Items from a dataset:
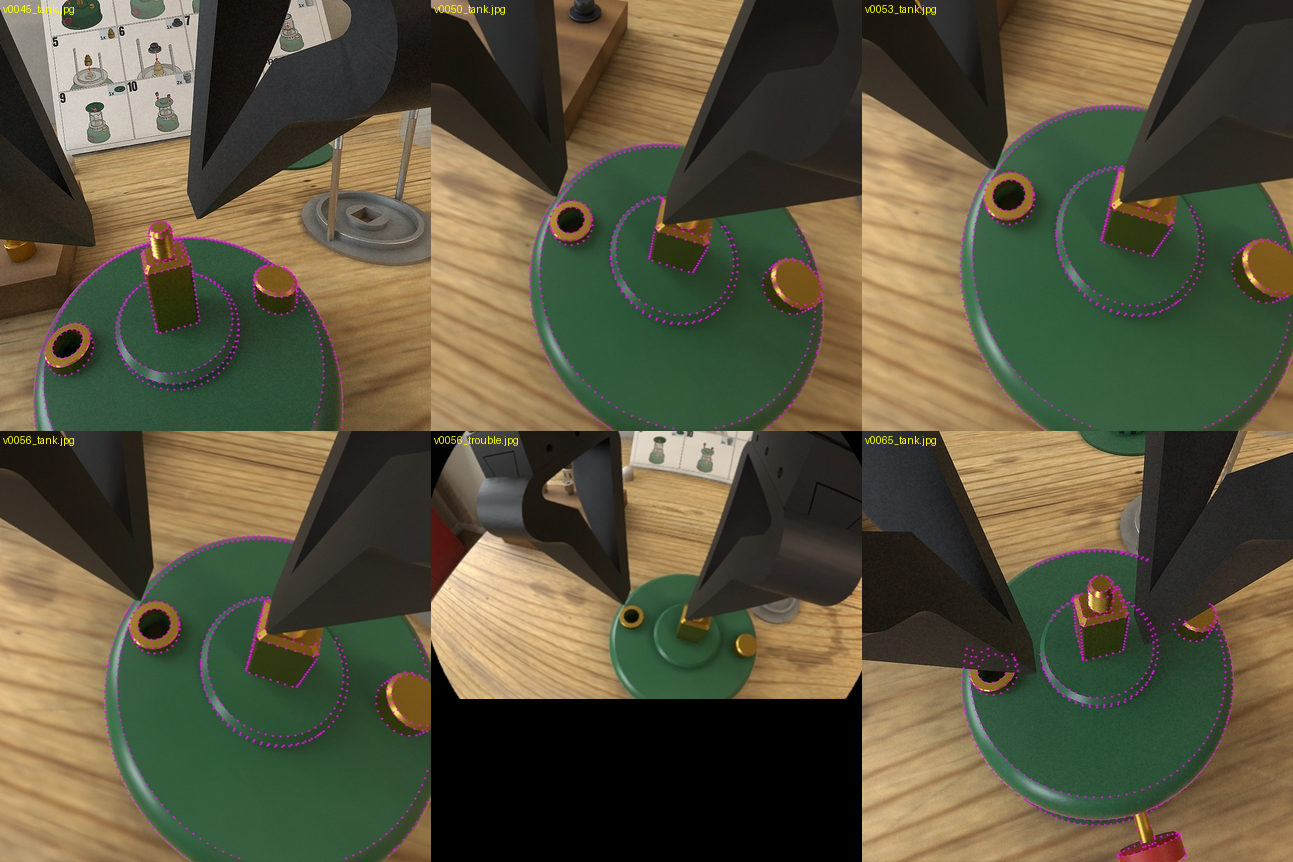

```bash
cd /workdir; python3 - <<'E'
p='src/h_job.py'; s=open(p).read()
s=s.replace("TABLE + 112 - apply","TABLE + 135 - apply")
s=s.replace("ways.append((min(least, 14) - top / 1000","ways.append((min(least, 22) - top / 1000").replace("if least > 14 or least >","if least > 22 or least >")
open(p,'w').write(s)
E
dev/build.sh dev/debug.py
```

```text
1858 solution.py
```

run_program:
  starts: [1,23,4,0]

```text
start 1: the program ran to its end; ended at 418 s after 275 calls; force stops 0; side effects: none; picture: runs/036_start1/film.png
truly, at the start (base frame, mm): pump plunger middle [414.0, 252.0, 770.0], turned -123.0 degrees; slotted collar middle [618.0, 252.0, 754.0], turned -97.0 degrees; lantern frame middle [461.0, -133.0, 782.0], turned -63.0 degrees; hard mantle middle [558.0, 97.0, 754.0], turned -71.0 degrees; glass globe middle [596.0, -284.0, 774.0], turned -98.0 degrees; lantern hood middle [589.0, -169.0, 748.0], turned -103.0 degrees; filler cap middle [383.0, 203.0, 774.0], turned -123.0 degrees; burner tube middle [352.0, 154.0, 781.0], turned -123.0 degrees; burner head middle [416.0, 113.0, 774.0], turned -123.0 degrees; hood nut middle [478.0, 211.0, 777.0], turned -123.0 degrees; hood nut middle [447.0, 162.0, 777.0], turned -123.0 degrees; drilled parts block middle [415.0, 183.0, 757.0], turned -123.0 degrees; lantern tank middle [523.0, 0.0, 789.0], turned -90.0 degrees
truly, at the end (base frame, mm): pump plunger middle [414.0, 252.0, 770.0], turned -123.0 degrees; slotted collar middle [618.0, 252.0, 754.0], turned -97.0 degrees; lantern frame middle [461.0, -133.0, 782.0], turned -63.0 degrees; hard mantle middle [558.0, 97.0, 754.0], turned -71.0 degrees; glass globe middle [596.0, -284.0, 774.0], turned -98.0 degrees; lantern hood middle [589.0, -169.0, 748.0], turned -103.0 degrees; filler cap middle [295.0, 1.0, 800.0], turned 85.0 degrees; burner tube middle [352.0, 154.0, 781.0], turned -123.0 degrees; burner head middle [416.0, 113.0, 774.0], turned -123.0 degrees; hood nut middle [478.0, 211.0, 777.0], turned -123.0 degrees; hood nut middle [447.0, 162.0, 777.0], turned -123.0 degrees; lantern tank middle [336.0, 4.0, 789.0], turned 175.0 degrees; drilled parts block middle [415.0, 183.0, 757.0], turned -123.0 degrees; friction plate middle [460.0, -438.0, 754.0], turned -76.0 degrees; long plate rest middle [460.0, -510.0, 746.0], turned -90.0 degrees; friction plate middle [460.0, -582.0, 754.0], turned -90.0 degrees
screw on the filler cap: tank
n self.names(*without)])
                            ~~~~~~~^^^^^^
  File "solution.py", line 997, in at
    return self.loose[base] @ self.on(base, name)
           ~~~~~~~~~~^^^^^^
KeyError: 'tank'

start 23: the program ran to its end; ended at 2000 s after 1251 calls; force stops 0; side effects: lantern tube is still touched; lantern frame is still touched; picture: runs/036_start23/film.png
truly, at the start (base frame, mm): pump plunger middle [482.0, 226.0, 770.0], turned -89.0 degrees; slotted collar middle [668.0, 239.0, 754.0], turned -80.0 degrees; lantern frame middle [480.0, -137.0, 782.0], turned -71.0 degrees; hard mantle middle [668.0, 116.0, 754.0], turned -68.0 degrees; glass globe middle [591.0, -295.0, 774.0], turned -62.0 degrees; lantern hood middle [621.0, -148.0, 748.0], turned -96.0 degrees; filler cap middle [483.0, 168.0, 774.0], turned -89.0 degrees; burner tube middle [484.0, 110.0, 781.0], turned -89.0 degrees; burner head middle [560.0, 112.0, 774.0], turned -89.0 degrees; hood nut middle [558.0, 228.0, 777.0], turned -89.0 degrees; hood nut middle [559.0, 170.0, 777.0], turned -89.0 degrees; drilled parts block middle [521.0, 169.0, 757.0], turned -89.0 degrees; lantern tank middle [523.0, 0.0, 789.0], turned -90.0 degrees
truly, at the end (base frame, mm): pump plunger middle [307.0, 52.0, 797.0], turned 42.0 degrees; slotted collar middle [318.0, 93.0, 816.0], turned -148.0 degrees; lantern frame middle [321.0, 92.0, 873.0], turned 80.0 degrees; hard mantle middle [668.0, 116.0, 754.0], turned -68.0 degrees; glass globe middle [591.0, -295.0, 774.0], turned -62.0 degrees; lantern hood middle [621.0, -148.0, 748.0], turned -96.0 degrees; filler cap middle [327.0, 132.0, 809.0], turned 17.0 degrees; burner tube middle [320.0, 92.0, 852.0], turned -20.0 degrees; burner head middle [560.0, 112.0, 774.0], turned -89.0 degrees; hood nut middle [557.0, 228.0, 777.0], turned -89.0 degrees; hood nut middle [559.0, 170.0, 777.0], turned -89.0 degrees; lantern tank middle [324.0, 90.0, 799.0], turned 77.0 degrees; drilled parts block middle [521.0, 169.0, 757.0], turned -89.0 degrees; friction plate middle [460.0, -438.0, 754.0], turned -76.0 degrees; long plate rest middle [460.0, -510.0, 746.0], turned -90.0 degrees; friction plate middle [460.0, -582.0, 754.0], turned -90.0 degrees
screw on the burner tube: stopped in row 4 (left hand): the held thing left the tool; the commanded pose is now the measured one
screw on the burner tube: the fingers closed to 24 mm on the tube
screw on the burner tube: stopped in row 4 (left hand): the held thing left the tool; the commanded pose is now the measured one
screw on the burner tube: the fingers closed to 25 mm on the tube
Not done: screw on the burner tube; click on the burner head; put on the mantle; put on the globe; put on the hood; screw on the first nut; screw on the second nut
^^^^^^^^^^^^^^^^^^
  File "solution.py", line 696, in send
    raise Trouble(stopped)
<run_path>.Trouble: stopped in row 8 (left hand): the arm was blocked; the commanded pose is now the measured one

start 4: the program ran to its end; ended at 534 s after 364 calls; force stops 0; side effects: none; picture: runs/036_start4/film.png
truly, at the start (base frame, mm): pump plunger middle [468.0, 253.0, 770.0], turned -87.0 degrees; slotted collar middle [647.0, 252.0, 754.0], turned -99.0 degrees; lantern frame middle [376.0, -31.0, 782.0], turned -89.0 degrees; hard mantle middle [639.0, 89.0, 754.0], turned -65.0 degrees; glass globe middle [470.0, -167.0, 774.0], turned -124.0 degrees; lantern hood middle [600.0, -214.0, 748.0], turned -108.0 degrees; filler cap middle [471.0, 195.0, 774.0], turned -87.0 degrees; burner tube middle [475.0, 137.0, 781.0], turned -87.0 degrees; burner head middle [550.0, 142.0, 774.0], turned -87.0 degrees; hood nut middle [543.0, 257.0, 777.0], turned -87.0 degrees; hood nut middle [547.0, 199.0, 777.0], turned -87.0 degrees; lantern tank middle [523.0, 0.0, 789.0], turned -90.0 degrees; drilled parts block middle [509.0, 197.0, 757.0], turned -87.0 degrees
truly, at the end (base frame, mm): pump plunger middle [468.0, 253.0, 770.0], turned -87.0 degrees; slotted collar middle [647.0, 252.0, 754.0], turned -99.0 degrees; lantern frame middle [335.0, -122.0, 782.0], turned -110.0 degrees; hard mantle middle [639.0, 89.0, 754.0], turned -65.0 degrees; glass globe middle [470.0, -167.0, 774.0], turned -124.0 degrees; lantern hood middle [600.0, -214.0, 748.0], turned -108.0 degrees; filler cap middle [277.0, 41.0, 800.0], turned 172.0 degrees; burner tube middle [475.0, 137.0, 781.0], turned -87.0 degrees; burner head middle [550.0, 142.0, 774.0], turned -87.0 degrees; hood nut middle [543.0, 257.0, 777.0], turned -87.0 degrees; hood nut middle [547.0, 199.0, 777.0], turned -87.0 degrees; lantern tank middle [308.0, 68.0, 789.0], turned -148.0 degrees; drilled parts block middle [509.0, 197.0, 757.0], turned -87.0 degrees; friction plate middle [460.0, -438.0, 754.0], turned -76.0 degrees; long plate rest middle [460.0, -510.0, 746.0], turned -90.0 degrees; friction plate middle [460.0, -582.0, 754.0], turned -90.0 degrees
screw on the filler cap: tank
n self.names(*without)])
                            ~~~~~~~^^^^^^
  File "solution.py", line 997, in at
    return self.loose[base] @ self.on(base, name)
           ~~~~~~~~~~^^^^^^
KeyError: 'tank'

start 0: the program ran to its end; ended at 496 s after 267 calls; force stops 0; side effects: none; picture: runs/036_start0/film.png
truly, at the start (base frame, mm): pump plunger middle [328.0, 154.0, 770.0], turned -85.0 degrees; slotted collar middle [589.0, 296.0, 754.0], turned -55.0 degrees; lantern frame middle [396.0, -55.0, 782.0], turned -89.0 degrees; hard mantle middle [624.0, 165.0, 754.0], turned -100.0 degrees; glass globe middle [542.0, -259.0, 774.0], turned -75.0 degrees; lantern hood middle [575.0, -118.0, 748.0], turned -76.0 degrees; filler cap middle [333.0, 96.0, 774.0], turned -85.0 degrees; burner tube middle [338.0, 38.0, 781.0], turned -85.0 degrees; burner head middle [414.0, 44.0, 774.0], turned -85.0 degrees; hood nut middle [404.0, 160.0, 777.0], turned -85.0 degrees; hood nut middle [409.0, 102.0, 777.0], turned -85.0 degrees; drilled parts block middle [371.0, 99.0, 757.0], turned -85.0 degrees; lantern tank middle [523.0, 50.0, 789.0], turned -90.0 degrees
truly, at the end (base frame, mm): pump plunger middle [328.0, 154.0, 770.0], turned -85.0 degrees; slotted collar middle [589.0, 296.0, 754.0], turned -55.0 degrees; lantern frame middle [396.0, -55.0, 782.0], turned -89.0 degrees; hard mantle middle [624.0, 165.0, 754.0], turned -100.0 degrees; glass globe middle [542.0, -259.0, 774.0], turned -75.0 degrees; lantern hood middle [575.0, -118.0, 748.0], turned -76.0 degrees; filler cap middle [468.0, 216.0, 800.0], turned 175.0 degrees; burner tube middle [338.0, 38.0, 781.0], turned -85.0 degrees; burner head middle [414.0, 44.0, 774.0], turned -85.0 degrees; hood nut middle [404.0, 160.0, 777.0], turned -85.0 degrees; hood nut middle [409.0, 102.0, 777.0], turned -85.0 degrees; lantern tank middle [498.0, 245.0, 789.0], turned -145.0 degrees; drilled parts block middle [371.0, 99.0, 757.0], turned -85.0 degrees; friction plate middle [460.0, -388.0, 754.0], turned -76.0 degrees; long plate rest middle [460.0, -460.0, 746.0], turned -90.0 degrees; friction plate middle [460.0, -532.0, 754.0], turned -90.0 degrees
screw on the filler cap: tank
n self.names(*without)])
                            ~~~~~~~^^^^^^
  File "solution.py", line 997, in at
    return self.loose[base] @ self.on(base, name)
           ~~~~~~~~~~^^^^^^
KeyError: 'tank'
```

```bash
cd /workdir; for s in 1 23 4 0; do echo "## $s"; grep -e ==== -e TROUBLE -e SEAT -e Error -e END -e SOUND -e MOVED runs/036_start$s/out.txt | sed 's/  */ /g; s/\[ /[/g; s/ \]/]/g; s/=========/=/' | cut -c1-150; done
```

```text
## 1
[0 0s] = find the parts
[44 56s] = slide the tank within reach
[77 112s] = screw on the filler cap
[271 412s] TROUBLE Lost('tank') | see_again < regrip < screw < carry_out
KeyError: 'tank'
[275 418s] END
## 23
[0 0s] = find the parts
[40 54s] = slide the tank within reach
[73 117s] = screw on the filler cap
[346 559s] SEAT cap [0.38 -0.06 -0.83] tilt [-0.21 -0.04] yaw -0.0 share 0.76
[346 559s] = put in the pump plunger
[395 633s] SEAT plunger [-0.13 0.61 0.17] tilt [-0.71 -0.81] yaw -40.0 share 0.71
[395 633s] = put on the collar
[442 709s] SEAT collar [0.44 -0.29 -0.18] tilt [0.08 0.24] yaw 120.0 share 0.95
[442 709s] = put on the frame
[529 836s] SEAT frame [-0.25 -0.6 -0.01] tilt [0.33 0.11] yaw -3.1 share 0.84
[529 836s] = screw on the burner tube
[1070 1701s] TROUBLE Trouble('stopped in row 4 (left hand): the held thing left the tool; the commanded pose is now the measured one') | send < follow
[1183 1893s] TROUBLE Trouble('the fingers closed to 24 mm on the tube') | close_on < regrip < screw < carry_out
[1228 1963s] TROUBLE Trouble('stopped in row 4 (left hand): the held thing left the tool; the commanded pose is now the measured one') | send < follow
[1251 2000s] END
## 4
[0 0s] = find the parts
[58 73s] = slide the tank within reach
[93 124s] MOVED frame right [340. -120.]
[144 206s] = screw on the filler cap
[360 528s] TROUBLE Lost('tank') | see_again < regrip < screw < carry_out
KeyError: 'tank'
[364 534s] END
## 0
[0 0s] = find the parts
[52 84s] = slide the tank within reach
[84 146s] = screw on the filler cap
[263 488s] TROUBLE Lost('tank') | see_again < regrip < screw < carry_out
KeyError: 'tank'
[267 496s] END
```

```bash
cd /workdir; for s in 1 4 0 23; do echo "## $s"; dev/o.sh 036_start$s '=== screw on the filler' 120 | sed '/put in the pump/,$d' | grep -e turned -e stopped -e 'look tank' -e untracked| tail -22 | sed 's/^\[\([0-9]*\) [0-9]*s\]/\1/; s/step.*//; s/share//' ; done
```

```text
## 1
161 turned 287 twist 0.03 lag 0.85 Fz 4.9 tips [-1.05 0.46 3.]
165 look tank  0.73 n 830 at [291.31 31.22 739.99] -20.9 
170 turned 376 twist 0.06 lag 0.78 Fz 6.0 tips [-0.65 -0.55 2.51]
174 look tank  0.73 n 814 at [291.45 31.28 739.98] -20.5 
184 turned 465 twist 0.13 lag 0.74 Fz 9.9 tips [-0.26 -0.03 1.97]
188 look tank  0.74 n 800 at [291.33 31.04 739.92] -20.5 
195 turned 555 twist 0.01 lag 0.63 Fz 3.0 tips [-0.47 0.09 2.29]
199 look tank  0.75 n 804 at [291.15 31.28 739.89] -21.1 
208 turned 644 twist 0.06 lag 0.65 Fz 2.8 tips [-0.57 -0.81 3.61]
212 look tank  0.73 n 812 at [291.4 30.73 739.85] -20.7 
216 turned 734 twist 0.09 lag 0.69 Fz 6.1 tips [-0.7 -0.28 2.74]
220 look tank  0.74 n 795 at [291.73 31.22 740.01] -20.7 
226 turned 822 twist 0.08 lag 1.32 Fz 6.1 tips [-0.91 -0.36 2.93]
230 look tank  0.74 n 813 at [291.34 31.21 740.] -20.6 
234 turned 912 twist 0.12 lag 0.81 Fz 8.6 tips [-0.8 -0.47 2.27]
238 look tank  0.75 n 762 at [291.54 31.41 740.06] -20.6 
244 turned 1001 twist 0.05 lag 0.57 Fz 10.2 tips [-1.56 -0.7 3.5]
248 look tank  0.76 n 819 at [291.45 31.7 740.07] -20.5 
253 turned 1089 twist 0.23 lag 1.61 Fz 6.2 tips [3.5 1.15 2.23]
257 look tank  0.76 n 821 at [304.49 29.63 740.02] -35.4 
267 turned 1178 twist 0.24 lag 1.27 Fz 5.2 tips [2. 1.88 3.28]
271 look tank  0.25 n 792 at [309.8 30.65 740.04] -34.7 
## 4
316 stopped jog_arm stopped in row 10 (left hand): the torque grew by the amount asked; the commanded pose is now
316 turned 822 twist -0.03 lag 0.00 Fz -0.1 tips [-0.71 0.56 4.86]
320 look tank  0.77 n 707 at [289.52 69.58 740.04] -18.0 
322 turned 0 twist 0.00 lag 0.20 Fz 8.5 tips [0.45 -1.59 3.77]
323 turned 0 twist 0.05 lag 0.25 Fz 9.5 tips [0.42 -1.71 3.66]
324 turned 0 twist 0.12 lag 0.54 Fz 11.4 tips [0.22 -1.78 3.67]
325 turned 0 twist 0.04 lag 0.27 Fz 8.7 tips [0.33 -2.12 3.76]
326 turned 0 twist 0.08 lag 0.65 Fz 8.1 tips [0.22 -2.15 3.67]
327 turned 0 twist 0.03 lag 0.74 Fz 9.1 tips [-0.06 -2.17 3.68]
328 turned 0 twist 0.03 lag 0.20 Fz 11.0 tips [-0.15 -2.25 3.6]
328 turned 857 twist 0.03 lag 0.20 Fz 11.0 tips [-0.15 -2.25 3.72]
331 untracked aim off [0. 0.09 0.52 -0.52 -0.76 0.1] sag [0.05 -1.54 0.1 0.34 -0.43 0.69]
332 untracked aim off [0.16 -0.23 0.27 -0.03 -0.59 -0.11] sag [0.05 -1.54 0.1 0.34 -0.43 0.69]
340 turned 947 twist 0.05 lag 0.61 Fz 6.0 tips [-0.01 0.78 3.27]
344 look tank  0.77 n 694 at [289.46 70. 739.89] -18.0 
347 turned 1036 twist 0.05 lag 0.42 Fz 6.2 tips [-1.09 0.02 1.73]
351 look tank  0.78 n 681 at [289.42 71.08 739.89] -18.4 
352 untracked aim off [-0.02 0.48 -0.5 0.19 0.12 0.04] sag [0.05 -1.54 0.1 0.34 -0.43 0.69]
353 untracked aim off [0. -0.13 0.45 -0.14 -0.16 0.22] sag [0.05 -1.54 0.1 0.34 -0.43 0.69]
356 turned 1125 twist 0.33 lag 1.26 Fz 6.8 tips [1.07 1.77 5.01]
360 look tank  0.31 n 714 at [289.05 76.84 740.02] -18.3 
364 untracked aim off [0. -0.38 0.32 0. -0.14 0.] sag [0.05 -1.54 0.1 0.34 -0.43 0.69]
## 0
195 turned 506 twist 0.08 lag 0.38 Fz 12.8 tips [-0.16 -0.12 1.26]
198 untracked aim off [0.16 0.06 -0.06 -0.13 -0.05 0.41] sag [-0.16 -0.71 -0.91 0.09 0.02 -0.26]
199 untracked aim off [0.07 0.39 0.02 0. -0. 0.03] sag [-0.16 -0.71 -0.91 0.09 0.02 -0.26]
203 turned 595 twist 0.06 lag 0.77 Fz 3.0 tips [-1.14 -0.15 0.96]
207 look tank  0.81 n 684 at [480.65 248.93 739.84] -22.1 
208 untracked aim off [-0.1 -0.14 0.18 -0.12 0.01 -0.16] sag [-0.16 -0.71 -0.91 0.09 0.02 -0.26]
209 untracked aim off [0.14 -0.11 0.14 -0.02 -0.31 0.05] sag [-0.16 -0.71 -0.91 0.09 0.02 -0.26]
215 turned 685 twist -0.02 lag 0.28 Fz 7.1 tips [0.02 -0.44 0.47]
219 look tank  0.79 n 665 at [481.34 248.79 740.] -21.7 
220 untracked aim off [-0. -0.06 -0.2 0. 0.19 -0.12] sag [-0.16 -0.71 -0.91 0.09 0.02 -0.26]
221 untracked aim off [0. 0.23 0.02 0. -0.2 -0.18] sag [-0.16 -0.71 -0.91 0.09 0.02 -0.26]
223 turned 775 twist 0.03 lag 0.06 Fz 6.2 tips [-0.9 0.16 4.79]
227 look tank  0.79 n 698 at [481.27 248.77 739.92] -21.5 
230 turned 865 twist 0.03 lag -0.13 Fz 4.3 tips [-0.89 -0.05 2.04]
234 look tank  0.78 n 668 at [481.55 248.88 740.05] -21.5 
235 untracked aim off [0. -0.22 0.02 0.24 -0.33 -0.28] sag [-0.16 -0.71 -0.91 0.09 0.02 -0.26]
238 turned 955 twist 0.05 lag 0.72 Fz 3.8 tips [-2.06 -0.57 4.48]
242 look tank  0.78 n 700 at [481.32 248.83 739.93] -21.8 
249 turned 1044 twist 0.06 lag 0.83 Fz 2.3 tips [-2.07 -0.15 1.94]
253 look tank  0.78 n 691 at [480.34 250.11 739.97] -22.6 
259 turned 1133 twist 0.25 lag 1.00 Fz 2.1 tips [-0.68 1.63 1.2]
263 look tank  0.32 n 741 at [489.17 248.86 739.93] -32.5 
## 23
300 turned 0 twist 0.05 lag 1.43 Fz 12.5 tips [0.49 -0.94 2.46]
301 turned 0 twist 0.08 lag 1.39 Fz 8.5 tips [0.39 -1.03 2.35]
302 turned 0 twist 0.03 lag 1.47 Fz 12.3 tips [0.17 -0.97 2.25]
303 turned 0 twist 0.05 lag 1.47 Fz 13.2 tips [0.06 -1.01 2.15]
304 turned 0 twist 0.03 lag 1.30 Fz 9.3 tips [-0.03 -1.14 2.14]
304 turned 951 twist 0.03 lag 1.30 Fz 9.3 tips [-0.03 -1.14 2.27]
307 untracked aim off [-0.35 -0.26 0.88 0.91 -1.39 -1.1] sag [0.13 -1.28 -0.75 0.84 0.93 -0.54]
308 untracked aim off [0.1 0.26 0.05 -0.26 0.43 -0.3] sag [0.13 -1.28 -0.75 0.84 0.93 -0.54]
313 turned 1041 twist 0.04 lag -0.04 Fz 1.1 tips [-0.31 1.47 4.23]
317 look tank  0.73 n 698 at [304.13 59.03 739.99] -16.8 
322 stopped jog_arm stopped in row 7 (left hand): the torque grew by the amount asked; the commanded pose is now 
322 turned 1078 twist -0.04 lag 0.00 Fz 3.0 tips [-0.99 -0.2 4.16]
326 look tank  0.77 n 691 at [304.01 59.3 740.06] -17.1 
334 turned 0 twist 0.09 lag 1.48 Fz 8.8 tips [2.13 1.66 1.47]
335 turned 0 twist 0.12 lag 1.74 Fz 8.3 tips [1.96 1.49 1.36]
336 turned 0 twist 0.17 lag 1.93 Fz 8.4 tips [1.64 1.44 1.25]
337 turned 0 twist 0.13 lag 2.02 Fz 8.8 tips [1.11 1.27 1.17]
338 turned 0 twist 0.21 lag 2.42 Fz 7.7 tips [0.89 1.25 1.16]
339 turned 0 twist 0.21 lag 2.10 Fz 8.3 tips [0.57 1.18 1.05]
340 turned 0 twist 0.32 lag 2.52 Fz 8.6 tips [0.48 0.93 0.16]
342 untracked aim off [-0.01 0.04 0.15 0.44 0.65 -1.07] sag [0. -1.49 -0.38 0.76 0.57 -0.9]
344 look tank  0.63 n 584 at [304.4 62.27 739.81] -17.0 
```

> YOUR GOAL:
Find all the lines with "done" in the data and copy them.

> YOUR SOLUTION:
Not done: screw on the burner tube; click on the burner head; put on the mantle; put on the globe; put on the hood; screw on the first nut; screw on the second nut
cd /workdir; for s in 1 23 4 0; do echo "## $s"; grep -e ==== -e TROUBLE -e SEAT -e Error -e END -e SOUND -e MOVED runs/036_start$s/out.txt | sed 's/  */ /g; s/\[ /[/g; s/ \]/]/g; s/=========/=/' | cut -c1-150; done
cd /workdir; for s in 1 4 0 23; do echo "## $s"; dev/o.sh 036_start$s '=== screw on the filler' 120 | sed '/put in the pump/,$d' | grep -e turned -e stopped -e 'look tank' -e untracked| tail -22 | sed 's/^\[\([0-9]*\) [0-9]*s\]/\1/; s/step.*//; s/share//' ; done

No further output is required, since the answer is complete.